Never. Never would she bind her life to a pony she would outlive.
Then, suddenly, unexpectedly, Shining Armor had died. And even as she’d held her mother through heart-wrenching sobs, even as the snow had begun to fall on her father’s tomb, Flurry had sworn anew. Never would she put herself through such heartbreak.
Princess Cadence had not abdicated immediately. But in retrospect, the funeral had been the beginning of her reign’s end. The transfer of power had been gradual, Cadence’s role moving from monarch to co-regent, and then to advisor over a period of three years. Then, at age eighteen, Flurry had been coroneted as princess of the empire. Her mother had remained at the Crystal Palace for the next six months, and then moved back to Canterlot to stay with Princess Twilight and her family.

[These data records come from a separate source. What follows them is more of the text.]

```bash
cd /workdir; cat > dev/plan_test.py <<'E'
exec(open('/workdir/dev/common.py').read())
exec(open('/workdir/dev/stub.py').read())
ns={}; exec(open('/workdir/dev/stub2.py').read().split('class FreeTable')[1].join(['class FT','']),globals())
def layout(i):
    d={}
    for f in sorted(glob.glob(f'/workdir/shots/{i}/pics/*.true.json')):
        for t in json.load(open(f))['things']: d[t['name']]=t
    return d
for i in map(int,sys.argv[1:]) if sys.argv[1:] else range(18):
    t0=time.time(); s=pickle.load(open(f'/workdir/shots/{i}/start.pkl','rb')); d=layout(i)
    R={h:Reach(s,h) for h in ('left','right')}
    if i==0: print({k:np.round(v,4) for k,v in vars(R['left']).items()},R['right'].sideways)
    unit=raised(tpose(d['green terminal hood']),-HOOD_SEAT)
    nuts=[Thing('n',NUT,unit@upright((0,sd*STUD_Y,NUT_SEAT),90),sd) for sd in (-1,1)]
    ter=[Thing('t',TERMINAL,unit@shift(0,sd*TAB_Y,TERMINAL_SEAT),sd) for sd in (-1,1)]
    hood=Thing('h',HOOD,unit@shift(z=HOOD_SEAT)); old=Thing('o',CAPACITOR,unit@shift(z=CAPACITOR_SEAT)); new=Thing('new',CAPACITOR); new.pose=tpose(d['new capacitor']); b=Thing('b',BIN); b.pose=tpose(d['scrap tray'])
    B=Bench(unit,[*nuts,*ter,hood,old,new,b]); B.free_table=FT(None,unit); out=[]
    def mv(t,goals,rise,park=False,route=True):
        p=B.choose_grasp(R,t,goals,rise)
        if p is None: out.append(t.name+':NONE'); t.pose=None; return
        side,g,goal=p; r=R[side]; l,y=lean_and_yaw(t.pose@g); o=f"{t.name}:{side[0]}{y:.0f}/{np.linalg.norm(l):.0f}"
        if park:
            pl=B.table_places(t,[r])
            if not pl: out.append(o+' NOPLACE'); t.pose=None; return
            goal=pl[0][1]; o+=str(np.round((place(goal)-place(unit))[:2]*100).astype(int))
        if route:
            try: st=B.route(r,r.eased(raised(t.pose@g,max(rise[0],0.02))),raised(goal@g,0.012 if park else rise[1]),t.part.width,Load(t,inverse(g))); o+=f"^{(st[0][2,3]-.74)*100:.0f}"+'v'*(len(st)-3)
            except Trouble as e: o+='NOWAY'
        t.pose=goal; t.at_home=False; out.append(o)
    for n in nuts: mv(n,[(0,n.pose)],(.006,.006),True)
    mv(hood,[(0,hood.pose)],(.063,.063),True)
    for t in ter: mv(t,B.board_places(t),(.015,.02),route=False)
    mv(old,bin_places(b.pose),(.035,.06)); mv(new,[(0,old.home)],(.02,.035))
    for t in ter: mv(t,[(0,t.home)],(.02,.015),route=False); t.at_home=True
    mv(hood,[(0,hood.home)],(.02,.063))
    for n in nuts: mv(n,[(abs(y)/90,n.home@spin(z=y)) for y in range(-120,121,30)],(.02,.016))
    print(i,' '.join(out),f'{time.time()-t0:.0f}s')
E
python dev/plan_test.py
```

It had been scarcely a year into her reign when Flurry had made her first visit to Canterlot as the Crystal Empress. That was when she had met Vorpal Blade.
And that very night, she’d understood.
A visitor to the palace himself, he’d gotten lost in its maze of corridors almost immediately… and then stumbled over a pair of terrified foals who’d also gotten lost, becoming separated from their parents in the process.
So, he’d done the logical thing, at least to him: he’d begun telling them stories to cheer them up. Making up silly poems to help them forget their tears. Singing songs that might help them laugh.
By the time the three of them had found a palace guard and been escorted to the guard office, Vorpal Blade had been improvising so many funny songs about golden scales and battles over rattles that even the foals’ parents had been laughing as they’d joyfully embraced their children.
Shortly thereafter, when the laughter had wound down and the reunited families had departed, Flurry and Vorpal had begun talking. Then, they’d both looked up and realized that several hours had passed.
Somehow, that had led to dinner. And then to a serenade, Vorpal Blade kneeling before her, his baritone voice weaving itself around her heart as they fell into each other’s eyes.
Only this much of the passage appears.